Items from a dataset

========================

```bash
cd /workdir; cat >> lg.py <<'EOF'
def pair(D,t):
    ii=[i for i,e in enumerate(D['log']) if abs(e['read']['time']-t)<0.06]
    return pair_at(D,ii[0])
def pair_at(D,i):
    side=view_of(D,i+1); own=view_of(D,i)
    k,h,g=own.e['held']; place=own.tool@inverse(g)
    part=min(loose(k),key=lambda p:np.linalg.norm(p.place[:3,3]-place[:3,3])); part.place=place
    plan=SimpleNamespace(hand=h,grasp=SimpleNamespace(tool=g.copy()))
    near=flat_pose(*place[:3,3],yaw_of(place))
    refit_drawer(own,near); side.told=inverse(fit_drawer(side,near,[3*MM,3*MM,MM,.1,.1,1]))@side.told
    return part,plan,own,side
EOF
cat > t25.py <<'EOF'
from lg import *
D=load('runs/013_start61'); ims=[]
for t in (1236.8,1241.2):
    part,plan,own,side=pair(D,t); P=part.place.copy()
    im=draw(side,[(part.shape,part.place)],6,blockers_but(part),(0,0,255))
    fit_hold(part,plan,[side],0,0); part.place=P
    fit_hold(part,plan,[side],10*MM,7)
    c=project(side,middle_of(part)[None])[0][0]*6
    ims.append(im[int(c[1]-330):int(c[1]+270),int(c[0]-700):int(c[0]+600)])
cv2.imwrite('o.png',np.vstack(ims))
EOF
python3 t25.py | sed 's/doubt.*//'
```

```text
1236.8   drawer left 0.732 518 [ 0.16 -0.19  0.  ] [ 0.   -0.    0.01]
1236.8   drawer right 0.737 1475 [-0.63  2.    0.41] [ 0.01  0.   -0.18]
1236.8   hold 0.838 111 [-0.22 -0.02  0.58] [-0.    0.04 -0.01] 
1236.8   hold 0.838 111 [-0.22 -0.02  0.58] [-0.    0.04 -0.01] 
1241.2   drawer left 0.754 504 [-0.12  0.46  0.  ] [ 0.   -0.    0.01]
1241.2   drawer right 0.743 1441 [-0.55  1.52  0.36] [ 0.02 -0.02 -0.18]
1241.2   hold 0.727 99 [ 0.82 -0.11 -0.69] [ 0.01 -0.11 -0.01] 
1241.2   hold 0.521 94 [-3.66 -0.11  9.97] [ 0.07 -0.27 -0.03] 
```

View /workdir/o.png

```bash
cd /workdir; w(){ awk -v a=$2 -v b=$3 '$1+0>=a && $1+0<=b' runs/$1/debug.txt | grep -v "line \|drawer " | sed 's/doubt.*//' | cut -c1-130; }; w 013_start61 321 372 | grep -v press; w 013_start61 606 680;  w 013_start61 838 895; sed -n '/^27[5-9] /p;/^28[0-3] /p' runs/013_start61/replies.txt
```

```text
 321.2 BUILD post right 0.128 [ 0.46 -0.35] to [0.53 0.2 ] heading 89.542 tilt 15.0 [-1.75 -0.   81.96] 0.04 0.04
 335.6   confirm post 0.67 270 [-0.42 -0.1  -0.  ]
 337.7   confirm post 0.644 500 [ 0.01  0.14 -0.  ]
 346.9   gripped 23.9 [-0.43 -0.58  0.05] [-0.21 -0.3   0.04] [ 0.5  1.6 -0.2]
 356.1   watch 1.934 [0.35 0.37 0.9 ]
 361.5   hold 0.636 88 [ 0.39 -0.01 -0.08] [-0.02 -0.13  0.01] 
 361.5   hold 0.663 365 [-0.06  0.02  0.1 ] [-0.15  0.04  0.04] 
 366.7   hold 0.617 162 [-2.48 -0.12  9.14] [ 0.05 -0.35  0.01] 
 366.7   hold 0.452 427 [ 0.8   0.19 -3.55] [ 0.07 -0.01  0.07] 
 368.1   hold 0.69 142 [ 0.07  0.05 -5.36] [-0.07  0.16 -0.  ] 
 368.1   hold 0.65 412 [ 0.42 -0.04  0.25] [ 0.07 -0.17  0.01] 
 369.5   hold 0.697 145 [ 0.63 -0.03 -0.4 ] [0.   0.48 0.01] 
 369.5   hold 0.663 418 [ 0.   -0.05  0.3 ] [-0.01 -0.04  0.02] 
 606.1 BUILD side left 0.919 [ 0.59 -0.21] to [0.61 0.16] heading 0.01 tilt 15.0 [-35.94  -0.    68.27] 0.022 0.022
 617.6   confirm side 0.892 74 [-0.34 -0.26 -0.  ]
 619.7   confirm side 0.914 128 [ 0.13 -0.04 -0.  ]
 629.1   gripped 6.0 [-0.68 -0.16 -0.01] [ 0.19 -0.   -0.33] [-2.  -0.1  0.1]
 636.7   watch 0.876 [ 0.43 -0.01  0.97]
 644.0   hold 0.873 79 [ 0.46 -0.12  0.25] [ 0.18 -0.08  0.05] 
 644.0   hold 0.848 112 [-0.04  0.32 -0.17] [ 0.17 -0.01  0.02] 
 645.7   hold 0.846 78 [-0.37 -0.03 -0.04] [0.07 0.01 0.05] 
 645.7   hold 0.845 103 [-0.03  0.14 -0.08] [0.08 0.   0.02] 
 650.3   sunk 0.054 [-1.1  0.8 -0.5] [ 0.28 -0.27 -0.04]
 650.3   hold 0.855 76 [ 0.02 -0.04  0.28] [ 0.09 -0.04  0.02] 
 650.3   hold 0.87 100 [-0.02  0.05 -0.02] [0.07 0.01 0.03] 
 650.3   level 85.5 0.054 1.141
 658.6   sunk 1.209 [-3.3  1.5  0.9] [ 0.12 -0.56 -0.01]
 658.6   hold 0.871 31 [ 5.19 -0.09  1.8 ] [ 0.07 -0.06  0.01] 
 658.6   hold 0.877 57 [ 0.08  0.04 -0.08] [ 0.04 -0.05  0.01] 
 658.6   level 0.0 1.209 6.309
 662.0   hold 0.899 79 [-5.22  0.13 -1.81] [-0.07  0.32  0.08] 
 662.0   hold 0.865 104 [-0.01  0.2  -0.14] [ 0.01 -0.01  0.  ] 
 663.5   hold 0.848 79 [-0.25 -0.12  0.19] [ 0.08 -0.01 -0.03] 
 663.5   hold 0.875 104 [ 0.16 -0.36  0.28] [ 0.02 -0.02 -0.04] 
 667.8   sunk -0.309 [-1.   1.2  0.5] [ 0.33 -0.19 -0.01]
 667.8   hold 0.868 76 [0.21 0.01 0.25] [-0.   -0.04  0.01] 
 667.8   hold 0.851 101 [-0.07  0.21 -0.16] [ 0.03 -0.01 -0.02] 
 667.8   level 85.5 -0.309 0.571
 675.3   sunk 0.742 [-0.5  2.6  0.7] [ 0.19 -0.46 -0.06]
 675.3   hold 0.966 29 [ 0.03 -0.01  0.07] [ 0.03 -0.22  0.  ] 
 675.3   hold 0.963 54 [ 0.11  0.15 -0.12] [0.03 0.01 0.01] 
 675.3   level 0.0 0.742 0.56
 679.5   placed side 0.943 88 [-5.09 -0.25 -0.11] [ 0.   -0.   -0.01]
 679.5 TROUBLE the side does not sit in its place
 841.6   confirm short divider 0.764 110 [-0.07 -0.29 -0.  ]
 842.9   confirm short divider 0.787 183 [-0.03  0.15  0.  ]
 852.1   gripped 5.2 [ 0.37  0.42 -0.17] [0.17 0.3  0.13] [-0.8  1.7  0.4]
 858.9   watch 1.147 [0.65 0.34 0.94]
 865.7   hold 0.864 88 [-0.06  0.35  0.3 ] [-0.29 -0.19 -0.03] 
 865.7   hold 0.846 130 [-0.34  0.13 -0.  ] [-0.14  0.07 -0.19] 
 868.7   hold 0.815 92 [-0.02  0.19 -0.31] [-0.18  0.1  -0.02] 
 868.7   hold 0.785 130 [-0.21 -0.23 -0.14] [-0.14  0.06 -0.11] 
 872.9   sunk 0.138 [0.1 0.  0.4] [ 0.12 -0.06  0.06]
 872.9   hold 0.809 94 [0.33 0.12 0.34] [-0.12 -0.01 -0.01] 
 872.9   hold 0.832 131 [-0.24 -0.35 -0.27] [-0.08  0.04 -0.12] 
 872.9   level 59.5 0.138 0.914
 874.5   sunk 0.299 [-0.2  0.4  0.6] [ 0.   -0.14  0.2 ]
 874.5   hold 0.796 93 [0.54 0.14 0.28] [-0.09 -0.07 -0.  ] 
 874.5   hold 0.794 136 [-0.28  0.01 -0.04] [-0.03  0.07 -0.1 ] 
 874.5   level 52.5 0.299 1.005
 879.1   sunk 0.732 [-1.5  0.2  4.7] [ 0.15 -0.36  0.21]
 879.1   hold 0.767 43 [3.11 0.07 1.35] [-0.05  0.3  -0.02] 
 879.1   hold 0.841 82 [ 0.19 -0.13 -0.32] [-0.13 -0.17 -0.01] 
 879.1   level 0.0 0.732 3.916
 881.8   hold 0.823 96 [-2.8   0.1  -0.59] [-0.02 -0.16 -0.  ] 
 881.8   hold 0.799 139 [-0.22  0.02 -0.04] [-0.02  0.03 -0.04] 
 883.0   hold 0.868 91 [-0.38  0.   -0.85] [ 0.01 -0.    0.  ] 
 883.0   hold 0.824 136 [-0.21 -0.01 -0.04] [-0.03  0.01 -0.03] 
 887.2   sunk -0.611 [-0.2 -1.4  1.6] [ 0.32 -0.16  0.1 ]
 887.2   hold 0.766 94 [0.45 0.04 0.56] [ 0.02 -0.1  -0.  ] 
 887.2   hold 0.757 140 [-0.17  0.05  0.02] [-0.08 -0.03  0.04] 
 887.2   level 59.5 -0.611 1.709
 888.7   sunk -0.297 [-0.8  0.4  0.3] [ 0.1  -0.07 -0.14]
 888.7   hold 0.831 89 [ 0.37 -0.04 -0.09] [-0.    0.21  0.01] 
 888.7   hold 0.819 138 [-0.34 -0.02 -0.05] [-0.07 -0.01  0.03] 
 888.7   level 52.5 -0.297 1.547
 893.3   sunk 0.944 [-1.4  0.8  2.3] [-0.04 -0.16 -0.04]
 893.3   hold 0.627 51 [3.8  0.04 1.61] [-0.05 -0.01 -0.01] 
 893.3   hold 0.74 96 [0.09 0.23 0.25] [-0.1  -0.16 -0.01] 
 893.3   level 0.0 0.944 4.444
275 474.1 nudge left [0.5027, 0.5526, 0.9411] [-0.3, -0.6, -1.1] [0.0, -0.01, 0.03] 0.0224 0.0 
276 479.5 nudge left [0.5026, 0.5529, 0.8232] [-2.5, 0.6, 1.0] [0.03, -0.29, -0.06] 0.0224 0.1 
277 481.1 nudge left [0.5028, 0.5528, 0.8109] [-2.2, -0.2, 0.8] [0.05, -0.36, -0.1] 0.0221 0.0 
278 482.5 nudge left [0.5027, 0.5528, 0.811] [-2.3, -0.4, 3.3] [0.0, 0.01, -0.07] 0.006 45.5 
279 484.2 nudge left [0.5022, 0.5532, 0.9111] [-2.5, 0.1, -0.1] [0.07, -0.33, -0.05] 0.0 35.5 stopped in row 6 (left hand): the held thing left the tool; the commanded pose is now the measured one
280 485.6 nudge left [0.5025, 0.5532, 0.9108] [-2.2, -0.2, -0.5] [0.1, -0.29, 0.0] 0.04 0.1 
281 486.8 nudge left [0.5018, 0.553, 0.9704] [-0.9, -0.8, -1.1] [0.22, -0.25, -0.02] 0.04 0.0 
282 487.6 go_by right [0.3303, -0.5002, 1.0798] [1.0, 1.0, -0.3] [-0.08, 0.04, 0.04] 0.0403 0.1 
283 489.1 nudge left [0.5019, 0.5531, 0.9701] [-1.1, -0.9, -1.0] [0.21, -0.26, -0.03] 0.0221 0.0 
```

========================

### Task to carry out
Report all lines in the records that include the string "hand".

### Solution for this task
    plan=SimpleNamespace(hand=h,grasp=SimpleNamespace(tool=g.copy()))
279 484.2 nudge left [0.5022, 0.5532, 0.9111] [-2.5, 0.1, -0.1] [0.07, -0.33, -0.05] 0.0 35.5 stopped in row 6 (left hand): the held thing left the tool; the commanded pose is now the measured one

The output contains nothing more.